Exact microscopic theory of electromagnetic heat transfer between a dielectric sphere and plate

Near-field electromagnetic heat transfer holds great potential for the advancement of nanotechnology. Whereas far-field electromagnetic heat transfer is constrained by Planck’s blackbody limit, the increased density of states in the near-field enhances heat transfer rates by orders of magnitude relative to the conventional limit. Such enhancement opens new possibilities in numerous applications, including thermal-photo-voltaics, nano-patterning, and imaging. The advancement in this area, however, has been hampered by the lack of rigorous theoretical treatment, especially for geometries that are of direct experimental relevance. Here we introduce an efficient computational strategy, and present the first rigorous calculation of electromagnetic heat transfer in a sphere-plate geometry, the only geometry where transfer rate beyond blackbody limit has been quantitatively probed at room temperature. Our approach results in a definitive picture unifying various approximations previously used to treat this problem, and provides new physical insights for designing experiments aiming to explore enhanced thermal transfer.

💡 Research Summary

This paper presents a rigorously exact computational framework for evaluating near‑field electromagnetic heat transfer between a dielectric sphere and a planar substrate—a geometry that is directly relevant to recent experiments. Starting from classical macroscopic fluctuational electrodynamics (CMFED), the authors introduce stochastic current sources inside the sphere that satisfy the fluctuation‑dissipation theorem. The resulting electric field is expressed through the dyadic Green’s function, which is then expanded in a mixed basis of vector spherical harmonics (centered on the sphere) and vector cylindrical harmonics (associated with the plate). By defining transformation operators that map spherical to cylindrical modes and vice‑versa, and by incorporating the Fresnel reflection coefficients for each body (R_A for the sphere, R_B for the plate), the authors derive a compact linear system (Eq. 8) of the form (I‑R_A R_B) A = A⁰. Solving this system yields the full set of mode amplitudes, from which the Poynting flux through the plate surface is obtained by summing over all source configurations (ℓ, m, p).

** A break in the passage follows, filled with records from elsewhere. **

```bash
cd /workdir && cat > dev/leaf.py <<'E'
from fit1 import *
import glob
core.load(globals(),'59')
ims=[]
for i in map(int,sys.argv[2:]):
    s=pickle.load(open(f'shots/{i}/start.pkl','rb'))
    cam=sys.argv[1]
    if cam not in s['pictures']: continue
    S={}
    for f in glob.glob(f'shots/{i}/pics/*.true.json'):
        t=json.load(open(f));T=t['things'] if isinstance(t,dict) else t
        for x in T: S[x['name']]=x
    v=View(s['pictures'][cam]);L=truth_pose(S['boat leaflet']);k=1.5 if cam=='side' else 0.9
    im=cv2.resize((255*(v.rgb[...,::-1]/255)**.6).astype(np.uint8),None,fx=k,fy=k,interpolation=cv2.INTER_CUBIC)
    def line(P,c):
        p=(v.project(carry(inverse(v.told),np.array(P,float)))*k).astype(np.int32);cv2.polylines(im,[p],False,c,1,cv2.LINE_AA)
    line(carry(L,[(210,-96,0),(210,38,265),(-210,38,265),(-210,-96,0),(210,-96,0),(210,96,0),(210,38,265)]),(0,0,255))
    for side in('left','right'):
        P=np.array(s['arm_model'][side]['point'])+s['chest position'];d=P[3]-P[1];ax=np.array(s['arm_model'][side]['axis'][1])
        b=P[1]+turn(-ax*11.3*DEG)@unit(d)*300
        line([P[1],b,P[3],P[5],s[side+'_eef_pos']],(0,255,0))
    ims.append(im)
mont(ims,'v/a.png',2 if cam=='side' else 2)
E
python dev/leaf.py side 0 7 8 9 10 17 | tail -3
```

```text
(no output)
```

The numerical implementation truncates the angular momentum index ℓ at a value ℓ_max that scales with both the sphere radius a and the gap d (ℓ_max ≈ ℓ₀ + ℓ₁(a/λ + a/d)). For experimentally realistic parameters (a = 20 µm, d = 100 nm, giving a/d ≈ 200) convergence to within 1 % is achieved with ℓ_max ≈ 700, leading to a modestly sized linear system that can be solved efficiently. Frequency integration is performed over 47 points chosen to resolve the dominant surface‑phonon‑polariton resonances of silica.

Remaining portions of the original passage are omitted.